L’élaboration du troisième projet de loi de finances rectificative pour 2020

Paru dans le N°298 - 25 juin 2020
Finances publiques

Le ministre de l’économie et des finances et le ministre de l’action et des comptes publics ont présenté en Conseil des ministres du 10 juin 2020 le troisième projet de loi de finances rectificative pour 2020, actuellement en examen à l’Assemblée nationale (1).

Pour répondre plus efficacement à la crise du covid-19, le nouveau projet de loi de finances rectificative (PLFR) prolonge les dispositifs d’urgence pour les secteurs économiques les plus touchés et met en place de nouvelles mesures destinées à accompagner les collectivités territoriales et les plus précaires.

La prévision de croissance a été revue à -11% et le déficit public à -11,4% en 2020 (atteignant - 222,1 Md€) contre -9,4% en deuxième LFR pour 2020 et -2,2% en loi de finances initiale (LFI). Le taux de dépenses publiques s’établit à 63,6% du PIB.

Un rebond de l’économie au 2ème semestre est encore incertain malgré la reprise progressive de l’activité.
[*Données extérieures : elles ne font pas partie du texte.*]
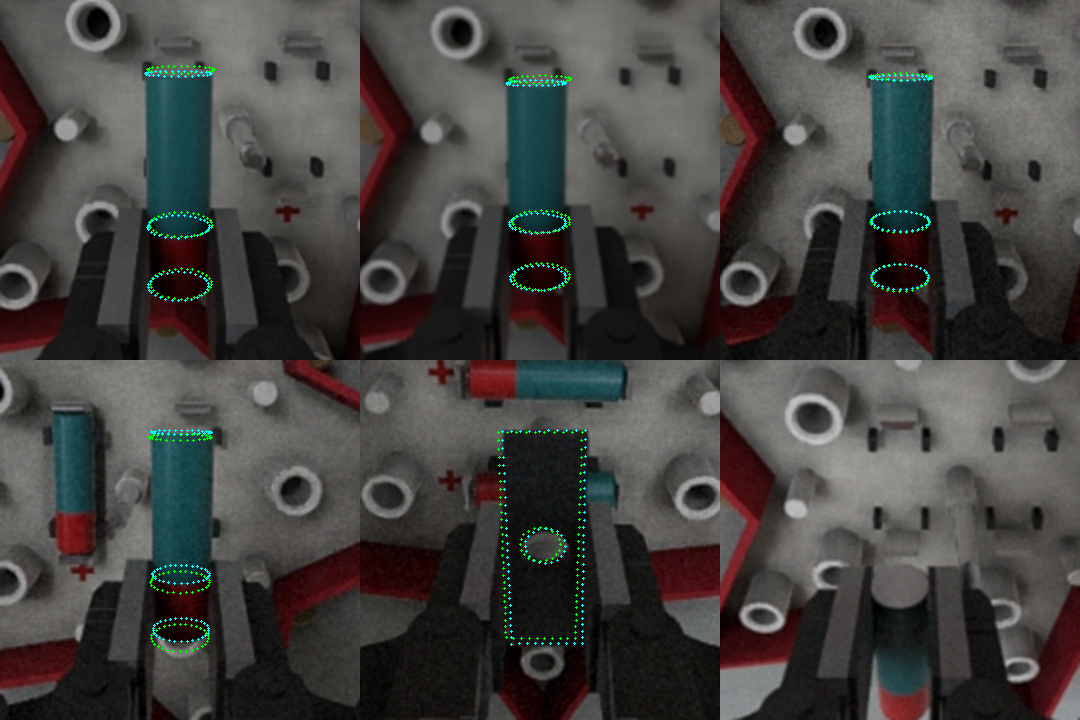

Avant la première vague de déconfinement, l’INSEE estimait que l’activité s’établissait autour des deux tiers de la normale contre 4/5 depuis le 11 mai. Le pouvoir d’achat baisserait également en 2020 (-10% par rapport à une situation normale) mais serait moins marquée que celle de l’activité. Au contraire, l’épargne augmenterait très fortement et s’établirait à 22% du revenu brut des ménages contre 14% en 2019.

Un total de 136 Md€ est dédié au soutien de l’économie, des emplois, des collectivités et des plus fragiles.

Le dispositif d’activité partielle est abondé de 5 Mds€ supplémentaires dont deux tiers sont portés par l’Etat et un tiers par l’Unedic. Le total des dépenses pour ce dispositif atteint 31 Md€ depuis le début de la crise.

Le fonds de solidarité pour les petites entreprises est abondé de 1,2 Md€ supplémentaires, portant à près de 8 Mds€ les financements publics mobilisés.

Au niveau européen, le projet de loi de finances rectificative permet à l’Etat d’apporter sa garantie au fonds pan-européen de garantie instauré par la Banque européenne d’investissement (BEI) ainsi qu’à « l’instrument temporaire d’urgence pour atténuer les risques de chômage » (SURE) (2) de la Commission européenne.

Le projet de loi met en place des mesures transversales pour les entreprises en instaurant des exonérations de cotisations et contributions sociales patronales et un crédit de cotisations pour près de 3 Mds€.

Plus de 40 Mds€ bénéficieront aux secteurs d’activité les plus touchés :
  • 18 Mds€ pour le tourisme (dégrèvement de contribution foncière, exonération de la taxe de séjour etc.) ; - 8 Mds€ pour l’automobile (primes à l’acquisition de véhicules etc.) ;
  • 15 Mds€ pour l’aéronautique (recherche et développement en matière aérienne, prise en garantie de nouveaux crédits exports pour la vente d’avion Airbus etc.) ;
  • 1,3 Md€ pour la culture (renforcement des capacités de prêts pour le financement du cinéma et des industries culturelles, dotation renforcée pour le centre national de la musique, abondement supplémentaire du fonds d’assurance pour les tournages annulés ou reportés etc.) ;
  • 1,2 Mds€ pour les start-ups et les entreprises technologiques (garantie de prêts, nouveaux crédits alloués au Programme d’investissements d’avenir (PIA), soutien sous forme d’obligations convertibles etc.).

Le projet de loi de finances rectificative prévoit une mobilisation financière de 4,5 Mds€ à destination des collectivités territoriales. Un mécanisme de garantie de recettes fiscales est créé pour permettre aux communes de voter et d’exécuter un budget en équilibre en 2020. Par ailleurs, 1 Md€ sera ouvert en autorisations d’engagement pour permettre l’émergence de projets de territoires, notamment ceux contribuant à la résilience sanitaire ou à la transition écologique.

Des avances à hauteur de 2,7 Mds€ seront accordées au département pour faire face à la perte de recettes de droits de mutation à titre onéreux en raison du ralentissement de l’activité économique (ventes, apports en société etc.).

Un nouveau prélèvement sur recettes est créé pour les collectivités d’Outre-Mer pour un montant de 60 M€.

Enfin, le projet de loi finance de nouvelles mesures pour les plus fragiles. Cela comprend la mobilisation de 200 M€ supplémentaires pour l’hébergement d’urgence, 185 M€ pour les jeunes précaires et les étudiants, 283 M€ pour financer le programme de « vacances apprenantes » gérés conjointement par le ministère de l’éducation nationale, de la cohésion des territoires et de la culture et 7 M€ en faveur de la lutte contre les violences faites aux femmes.